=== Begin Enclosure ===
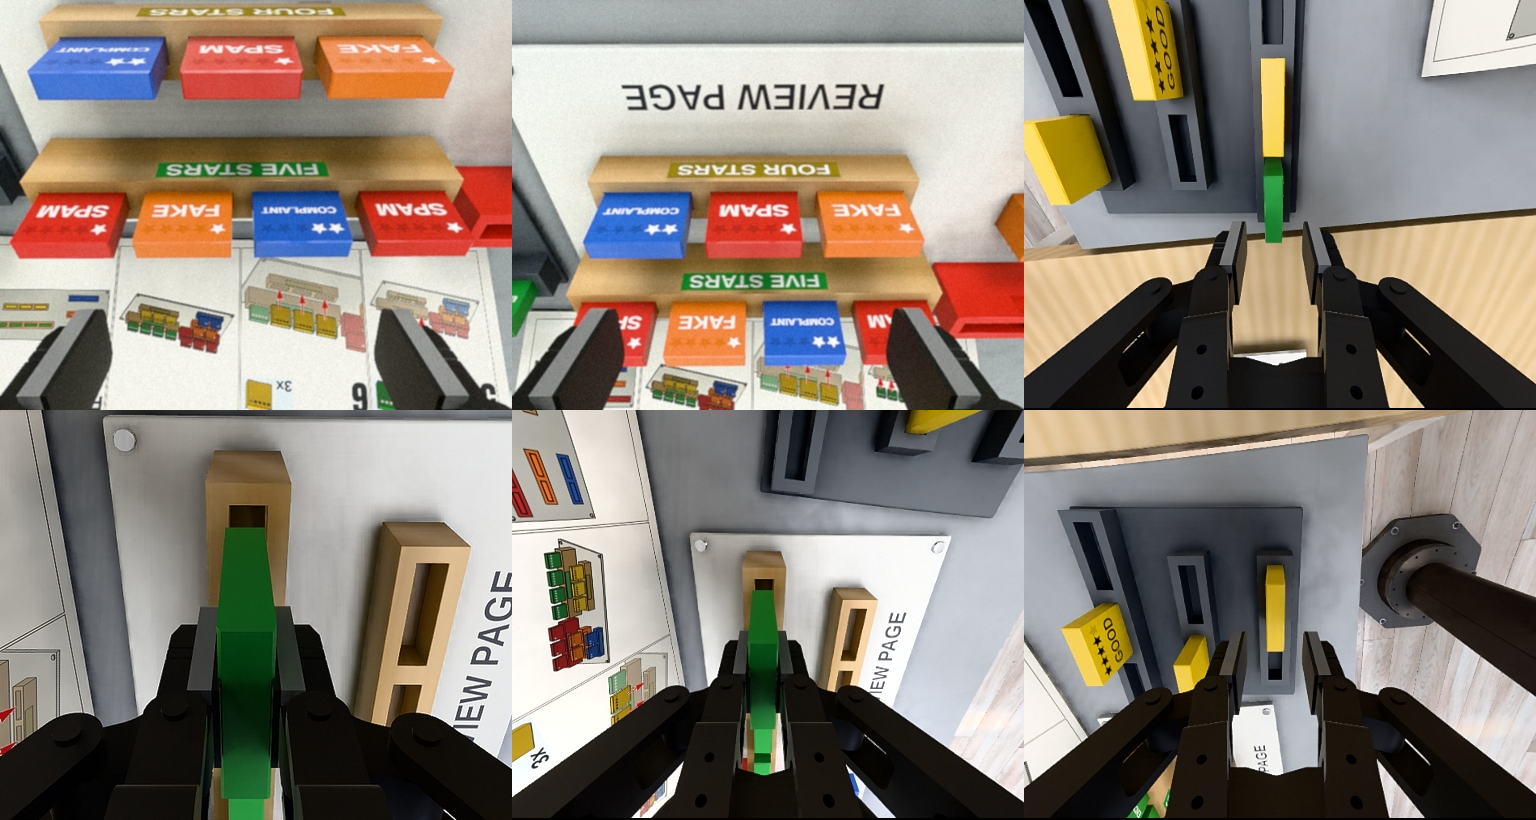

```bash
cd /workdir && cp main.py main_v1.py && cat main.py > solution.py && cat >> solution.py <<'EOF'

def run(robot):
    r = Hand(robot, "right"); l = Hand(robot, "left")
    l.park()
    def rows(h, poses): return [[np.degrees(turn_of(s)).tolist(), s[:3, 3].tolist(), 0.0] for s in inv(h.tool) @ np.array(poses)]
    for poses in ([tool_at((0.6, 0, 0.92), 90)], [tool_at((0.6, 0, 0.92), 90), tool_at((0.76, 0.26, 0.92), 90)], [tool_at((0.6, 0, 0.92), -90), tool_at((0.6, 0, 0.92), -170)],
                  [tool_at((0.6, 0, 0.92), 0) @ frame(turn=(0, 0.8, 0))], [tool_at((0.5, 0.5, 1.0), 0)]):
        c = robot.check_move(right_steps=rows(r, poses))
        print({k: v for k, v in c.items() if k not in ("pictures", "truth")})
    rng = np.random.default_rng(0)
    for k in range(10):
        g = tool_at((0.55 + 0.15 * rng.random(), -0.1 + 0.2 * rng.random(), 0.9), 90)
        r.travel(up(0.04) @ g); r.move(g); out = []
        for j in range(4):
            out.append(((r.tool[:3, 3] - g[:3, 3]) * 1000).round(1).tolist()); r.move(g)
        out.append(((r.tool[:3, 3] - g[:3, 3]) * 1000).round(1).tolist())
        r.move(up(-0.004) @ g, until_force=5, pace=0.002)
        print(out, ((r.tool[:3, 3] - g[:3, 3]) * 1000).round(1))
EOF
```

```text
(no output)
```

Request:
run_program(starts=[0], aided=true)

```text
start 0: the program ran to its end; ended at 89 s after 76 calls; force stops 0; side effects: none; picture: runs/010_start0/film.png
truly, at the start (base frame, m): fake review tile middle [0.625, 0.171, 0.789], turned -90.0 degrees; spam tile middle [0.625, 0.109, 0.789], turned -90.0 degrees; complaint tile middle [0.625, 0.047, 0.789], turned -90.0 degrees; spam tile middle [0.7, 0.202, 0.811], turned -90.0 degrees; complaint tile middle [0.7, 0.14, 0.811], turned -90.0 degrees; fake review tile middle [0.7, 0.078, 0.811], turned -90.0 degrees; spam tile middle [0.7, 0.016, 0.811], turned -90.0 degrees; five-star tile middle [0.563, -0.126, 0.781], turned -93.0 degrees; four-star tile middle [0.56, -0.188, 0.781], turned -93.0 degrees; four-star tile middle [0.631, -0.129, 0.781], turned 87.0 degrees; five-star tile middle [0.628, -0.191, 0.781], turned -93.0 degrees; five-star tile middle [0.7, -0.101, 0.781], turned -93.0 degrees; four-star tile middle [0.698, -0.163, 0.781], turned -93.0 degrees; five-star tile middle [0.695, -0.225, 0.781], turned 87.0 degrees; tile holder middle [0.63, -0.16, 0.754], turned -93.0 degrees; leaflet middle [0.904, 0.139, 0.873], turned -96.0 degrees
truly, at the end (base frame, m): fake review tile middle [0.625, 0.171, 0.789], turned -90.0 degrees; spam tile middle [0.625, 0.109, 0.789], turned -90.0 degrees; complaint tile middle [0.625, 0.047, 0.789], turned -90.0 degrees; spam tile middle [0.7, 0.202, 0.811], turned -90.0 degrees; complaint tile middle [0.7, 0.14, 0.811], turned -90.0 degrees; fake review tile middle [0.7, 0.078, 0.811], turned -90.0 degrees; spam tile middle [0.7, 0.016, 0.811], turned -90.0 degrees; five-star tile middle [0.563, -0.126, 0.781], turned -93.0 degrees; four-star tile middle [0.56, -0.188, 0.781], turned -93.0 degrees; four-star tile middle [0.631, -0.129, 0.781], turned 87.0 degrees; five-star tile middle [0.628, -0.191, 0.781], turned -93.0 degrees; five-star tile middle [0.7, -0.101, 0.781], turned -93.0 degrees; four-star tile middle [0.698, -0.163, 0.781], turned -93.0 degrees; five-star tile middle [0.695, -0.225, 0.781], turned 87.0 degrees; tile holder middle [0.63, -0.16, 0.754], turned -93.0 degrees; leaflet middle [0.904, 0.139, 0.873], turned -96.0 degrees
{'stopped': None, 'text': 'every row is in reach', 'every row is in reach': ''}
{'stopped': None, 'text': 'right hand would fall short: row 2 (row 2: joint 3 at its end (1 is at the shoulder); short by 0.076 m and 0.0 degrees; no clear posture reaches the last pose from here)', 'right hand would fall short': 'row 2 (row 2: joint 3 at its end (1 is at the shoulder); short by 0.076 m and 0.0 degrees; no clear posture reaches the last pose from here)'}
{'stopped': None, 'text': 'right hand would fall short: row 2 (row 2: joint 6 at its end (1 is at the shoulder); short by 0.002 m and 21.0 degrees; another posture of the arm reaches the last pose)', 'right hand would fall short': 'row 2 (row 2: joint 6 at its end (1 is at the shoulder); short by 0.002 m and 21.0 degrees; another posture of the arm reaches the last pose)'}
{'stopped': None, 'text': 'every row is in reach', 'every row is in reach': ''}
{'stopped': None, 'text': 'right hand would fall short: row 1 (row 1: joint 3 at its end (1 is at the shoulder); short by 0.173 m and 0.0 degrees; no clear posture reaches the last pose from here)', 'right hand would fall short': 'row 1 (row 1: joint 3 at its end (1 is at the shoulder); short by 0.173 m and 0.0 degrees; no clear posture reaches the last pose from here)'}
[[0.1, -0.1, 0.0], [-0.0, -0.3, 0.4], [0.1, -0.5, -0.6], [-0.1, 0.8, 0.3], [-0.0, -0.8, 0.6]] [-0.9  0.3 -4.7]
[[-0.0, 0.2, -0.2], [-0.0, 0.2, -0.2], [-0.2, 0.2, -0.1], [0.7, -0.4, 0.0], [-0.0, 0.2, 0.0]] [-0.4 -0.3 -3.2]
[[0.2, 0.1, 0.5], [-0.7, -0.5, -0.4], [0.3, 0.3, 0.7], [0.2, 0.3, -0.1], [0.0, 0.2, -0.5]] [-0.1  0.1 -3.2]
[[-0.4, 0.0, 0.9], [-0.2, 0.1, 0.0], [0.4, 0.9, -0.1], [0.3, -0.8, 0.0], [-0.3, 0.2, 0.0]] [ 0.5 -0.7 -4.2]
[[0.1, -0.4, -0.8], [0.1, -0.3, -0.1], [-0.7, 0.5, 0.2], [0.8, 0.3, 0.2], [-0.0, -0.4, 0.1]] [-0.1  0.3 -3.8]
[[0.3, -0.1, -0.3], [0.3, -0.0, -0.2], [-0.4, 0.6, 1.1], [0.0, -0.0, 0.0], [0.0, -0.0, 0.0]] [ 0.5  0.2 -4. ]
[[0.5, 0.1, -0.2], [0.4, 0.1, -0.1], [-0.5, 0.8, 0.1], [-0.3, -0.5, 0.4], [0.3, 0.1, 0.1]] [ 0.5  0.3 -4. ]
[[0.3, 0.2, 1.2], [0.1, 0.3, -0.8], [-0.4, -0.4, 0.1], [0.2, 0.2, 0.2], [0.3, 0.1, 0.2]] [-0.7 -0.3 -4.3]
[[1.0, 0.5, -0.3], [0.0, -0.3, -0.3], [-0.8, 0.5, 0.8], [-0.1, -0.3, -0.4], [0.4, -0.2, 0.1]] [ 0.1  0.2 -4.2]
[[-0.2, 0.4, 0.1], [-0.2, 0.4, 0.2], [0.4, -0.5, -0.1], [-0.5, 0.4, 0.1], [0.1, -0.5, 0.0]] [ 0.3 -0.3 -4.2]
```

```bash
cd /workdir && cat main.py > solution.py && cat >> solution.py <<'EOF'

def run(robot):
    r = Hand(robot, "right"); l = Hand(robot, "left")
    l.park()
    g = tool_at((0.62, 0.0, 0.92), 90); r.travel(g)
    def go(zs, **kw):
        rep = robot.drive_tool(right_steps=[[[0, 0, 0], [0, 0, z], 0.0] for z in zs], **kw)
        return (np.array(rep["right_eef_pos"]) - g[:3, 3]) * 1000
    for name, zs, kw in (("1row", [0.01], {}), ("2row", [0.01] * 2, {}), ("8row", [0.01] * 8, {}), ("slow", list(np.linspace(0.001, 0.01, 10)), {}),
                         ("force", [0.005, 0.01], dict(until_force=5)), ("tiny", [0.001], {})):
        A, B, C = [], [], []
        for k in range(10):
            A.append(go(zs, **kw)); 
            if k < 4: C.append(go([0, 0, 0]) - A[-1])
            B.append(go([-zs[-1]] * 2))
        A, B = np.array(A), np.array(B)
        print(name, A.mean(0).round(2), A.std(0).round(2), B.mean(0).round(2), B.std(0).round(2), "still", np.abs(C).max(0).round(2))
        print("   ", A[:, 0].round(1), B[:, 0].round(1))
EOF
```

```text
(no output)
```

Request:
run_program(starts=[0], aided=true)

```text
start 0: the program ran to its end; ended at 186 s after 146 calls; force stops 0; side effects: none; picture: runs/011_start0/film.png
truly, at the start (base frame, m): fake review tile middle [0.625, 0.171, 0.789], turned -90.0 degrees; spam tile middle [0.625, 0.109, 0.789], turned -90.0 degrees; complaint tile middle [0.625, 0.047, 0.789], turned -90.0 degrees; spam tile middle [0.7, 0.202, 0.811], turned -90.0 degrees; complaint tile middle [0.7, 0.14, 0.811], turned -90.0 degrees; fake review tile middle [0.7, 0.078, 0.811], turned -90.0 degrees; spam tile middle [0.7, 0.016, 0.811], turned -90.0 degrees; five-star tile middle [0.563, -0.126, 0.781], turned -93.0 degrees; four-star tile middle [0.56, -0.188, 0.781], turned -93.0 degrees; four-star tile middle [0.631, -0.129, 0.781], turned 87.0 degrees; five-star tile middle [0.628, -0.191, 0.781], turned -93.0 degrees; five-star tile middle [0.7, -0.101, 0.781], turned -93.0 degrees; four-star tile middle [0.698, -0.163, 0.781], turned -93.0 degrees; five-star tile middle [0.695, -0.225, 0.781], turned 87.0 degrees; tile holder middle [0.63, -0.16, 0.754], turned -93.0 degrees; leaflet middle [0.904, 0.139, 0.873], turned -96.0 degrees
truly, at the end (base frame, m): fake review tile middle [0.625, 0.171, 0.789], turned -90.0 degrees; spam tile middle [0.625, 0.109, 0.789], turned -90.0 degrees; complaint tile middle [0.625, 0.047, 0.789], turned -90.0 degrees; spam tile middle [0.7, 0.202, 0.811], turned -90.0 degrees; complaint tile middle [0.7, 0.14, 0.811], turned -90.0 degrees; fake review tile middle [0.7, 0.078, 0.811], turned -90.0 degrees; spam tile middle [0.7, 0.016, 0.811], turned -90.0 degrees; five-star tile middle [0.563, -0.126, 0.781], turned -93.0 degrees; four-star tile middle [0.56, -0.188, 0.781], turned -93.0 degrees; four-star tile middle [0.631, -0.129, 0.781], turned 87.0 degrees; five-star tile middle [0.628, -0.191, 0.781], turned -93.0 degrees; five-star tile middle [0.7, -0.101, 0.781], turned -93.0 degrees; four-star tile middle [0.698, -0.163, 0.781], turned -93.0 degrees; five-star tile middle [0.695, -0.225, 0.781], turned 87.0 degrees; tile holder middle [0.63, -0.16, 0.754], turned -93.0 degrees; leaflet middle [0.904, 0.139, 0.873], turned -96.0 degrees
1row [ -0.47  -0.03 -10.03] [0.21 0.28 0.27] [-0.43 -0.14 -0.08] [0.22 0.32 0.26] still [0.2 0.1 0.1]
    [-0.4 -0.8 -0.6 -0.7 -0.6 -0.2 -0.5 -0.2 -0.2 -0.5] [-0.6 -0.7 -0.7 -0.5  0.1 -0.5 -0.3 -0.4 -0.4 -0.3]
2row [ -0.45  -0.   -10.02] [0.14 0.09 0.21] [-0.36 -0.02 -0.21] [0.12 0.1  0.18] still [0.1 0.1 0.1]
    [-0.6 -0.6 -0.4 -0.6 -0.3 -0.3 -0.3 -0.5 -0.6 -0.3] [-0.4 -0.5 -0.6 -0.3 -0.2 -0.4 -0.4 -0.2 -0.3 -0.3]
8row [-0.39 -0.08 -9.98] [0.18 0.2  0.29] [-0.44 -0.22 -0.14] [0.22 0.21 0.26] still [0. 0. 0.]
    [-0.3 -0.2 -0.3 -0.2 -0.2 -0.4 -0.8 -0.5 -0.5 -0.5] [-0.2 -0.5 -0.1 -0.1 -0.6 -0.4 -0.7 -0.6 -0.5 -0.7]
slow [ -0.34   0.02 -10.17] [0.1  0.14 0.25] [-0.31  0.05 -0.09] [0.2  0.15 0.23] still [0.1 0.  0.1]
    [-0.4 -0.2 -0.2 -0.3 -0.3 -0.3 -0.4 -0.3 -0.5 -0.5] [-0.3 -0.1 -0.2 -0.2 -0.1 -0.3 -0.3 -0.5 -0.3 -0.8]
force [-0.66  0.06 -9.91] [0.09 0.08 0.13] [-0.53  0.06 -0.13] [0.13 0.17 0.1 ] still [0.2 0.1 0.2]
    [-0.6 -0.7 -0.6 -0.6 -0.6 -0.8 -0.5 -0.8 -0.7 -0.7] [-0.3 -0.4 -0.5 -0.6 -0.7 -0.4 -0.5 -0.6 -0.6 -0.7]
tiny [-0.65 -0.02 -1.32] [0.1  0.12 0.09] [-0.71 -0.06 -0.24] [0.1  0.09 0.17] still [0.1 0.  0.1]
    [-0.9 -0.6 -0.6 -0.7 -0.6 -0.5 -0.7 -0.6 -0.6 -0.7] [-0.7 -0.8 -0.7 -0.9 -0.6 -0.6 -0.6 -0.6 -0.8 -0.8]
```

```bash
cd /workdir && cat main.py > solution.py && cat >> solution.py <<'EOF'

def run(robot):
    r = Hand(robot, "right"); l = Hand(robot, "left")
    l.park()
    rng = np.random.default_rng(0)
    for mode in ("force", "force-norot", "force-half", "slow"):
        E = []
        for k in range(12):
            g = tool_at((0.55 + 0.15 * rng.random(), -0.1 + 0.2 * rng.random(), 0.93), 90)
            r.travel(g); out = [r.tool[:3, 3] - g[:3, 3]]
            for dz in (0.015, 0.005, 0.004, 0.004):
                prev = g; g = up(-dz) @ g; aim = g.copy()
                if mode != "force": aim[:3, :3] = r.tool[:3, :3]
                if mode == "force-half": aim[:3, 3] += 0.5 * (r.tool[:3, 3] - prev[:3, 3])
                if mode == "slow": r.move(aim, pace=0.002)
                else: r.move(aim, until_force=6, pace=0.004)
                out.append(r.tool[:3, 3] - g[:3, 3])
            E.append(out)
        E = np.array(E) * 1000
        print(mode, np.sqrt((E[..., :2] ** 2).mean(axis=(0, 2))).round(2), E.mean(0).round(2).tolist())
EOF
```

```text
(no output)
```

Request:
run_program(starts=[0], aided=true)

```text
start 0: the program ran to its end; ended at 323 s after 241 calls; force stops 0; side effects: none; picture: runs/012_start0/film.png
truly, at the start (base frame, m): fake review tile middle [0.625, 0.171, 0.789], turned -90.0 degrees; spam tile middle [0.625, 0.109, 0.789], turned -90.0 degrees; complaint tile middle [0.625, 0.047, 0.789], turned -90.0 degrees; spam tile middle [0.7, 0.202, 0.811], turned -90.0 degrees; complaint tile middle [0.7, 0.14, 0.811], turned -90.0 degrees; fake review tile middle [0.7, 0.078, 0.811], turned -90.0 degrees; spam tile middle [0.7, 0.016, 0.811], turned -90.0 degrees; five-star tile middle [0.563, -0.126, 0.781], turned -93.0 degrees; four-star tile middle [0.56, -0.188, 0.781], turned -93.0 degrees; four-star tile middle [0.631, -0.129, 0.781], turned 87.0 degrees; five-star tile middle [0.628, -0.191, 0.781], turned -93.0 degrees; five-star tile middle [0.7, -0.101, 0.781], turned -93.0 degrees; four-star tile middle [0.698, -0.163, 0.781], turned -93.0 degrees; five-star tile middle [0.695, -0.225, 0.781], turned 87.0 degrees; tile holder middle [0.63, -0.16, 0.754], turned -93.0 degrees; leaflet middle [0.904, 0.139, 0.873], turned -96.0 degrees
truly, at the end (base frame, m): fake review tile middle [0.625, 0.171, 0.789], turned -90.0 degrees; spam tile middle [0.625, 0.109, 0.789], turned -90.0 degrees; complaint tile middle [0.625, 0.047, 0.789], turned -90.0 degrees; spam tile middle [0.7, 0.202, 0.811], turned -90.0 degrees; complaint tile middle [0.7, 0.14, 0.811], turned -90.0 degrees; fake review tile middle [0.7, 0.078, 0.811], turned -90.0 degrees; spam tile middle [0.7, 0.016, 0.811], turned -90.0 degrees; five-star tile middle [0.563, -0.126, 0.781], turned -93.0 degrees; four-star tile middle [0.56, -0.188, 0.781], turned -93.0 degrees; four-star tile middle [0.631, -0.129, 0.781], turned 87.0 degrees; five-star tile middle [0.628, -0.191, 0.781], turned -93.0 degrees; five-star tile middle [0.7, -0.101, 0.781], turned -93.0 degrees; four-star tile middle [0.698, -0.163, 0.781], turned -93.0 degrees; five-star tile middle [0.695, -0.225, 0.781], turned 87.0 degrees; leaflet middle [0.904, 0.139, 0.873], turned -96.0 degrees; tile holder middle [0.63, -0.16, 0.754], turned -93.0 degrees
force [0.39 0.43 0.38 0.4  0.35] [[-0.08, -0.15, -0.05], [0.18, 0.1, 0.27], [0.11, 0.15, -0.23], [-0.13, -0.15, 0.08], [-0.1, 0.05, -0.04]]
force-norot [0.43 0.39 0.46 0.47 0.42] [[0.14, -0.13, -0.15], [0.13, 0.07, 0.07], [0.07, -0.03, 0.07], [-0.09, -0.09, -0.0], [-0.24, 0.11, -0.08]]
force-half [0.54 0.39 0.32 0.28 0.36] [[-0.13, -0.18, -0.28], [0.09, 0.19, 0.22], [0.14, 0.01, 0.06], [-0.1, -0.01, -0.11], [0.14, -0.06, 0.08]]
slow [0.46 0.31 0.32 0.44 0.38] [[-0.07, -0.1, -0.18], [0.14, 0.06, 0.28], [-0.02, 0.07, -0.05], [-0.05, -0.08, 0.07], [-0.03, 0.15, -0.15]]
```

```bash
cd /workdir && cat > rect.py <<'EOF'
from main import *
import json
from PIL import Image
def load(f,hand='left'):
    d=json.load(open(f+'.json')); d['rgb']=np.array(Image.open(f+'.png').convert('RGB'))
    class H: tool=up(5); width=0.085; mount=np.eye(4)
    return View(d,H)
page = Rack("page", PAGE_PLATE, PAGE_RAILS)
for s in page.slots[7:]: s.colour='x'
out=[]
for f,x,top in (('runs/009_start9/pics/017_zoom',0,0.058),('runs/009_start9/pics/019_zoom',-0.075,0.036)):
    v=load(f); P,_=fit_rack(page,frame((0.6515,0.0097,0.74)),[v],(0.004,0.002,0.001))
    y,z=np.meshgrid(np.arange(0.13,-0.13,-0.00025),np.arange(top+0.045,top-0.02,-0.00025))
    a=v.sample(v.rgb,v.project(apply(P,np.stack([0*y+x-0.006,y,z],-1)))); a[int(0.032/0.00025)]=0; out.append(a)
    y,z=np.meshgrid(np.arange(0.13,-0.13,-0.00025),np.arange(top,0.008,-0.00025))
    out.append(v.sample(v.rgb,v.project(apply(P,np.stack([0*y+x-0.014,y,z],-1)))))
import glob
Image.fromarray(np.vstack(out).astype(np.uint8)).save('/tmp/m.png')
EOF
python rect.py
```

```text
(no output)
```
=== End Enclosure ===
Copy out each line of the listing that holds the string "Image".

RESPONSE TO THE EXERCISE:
from PIL import Image
    d=json.load(open(f+'.json')); d['rgb']=np.array(Image.open(f+'.png').convert('RGB'))
Image.fromarray(np.vstack(out).astype(np.uint8)).save('/tmp/m.png')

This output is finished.